Losing Sight of the Goal

Legalism has been a problem for Christianity since the beginning. (Actually since the very beginning ... with Eve.) We humans are so careful to follow rules -- real or imagined, biblical or cultural, whatever -- that we lose sight of the purpose of rules. We think they are to control the population, to make people nicer, better. So we pass laws to prevent gun violence by people who have already demonstrated that they are perfectly willing to break laws to commit gun violence. Just an obvious example. We think that better laws make better people. Just a hint: they don't.

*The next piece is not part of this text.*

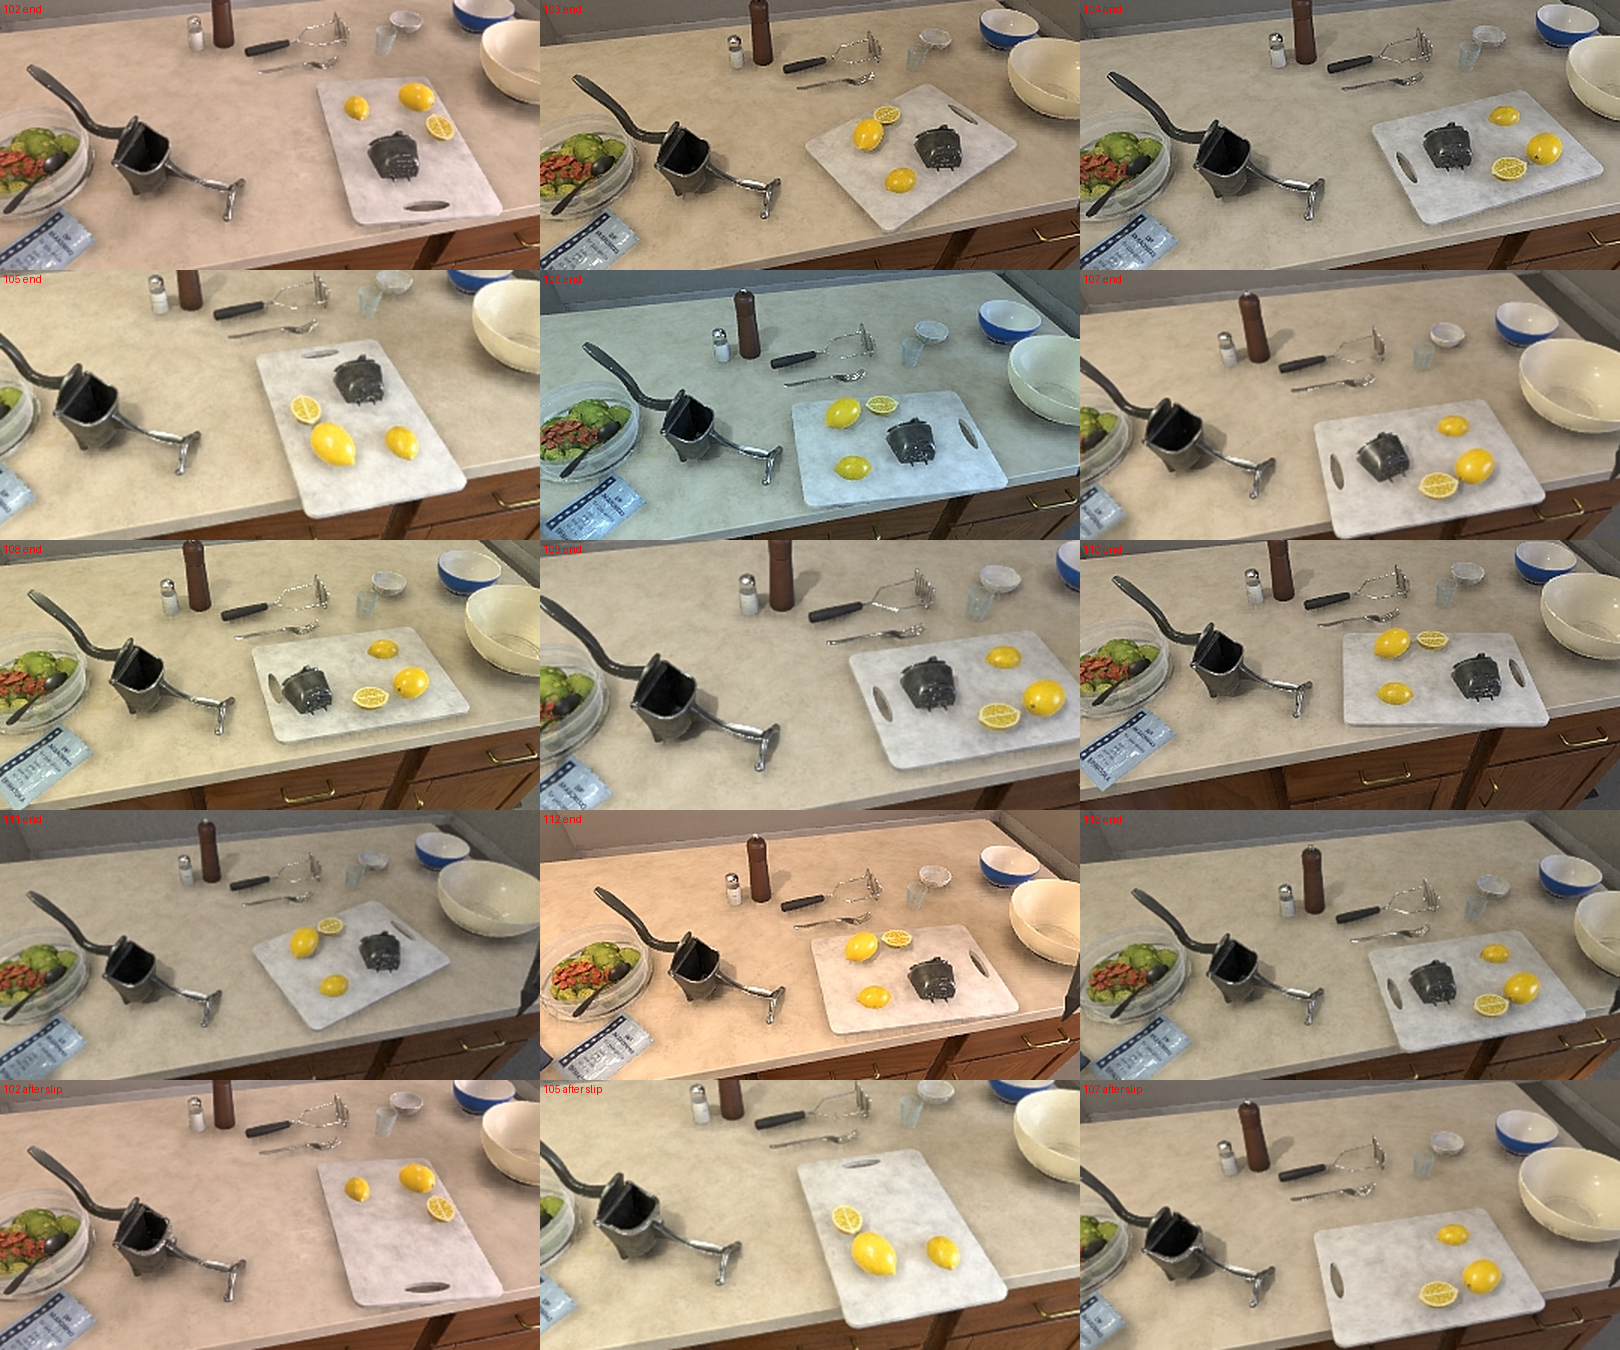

So why are there laws? Well, let's distinguish, here. Why did God make laws? Perhaps we can find the optimum reason for laws if we ask why the Optimum Being made them. You don't suppose He didn't know what people were like, do you? So why did He do it? We aren't left to guess. "We know that whatever the Law says, it speaks to those who are under the Law, so that every mouth may be closed and all the world may become accountable to God" (Rom 3:19). That's interesting, isn't it? It doesn't say, "So people will be better." It says, "So that every mouth may be closed and all the world may become accountable to God." It's kind of like a contract. Put in writing, we now know what is expected of us. Before we guessed, we assumed, we presumed. We operated off of questionable consciences. I'm sorry; I put that in the past tense. We actually still do, don't we? It's not the complexity of the law that is our problem, either. Jesus listed two: Love God with all your heart and love your neighbor as yourself (Matt 22:37-40). Just two. And we can't do two. The law was not given to make us right (Rom 3:20; Gal 2:16). It was given to show how evil we are. "Here's the standard," the law says, "and you don't meet it."

That's why Christians who make it their aim to make people submit are wasting their time. The purpose of God's rules were never to make people better. Following them would certainly make them happier. After all, the Creator of all knows how we work, and following the law would surely make our lives better. But the real purpose is to point out our desperate need for a Savior. So when we make "correcting evil" our life's goal, we miss the mark (which, by the way, is the definition of sin). The Bible points to sin -- a violation of God's law -- as a problem for which Christ is the remedy. Jesus said, "If you love Me, you will keep My commandments" (John 14:15), so keeping the law is a product of a relationship with Christ and the new life that realtionship brings. We ought not use sin as a problem people can solve. When we do, we're just making matters worse.

2 comments:

David said...

Without the Law, we would be left to our own subjective rules and conscience. It is a very good thing, it's just never been sufficient to save anyone because it doesn't have any remedy for sin already committed. If all we did was obey the Law, it still would be insufficient to earn heaven because then you've only done what you're meant to have done. Only Christ's righteousness applied to us can get us to even. Obedience only gets us to a zero-righteousness balance.

Marshal Art said...

Paul suggests (if not outright states) the Law informs us about what sin is. We can look down the list of "thou shalt nots" and find one or two which strike us as "problematic". "Oh, gee! I can't do that anymore!" It was something I felt compelled to do...it pleased me...it was my "orientation" or how I typically respond and I'm not supposed to do it. The Law exposes us and we can see what we are more plainly by the Law which describes what we must not do.

Or as some have done, we can pretend those laws which most inconvenience us are magically no longer applicable to we "Christians". That seems really risky to me so while I struggle with that which compels me, I'll strive to cope with the compulsion rather than give in to it...for His sake.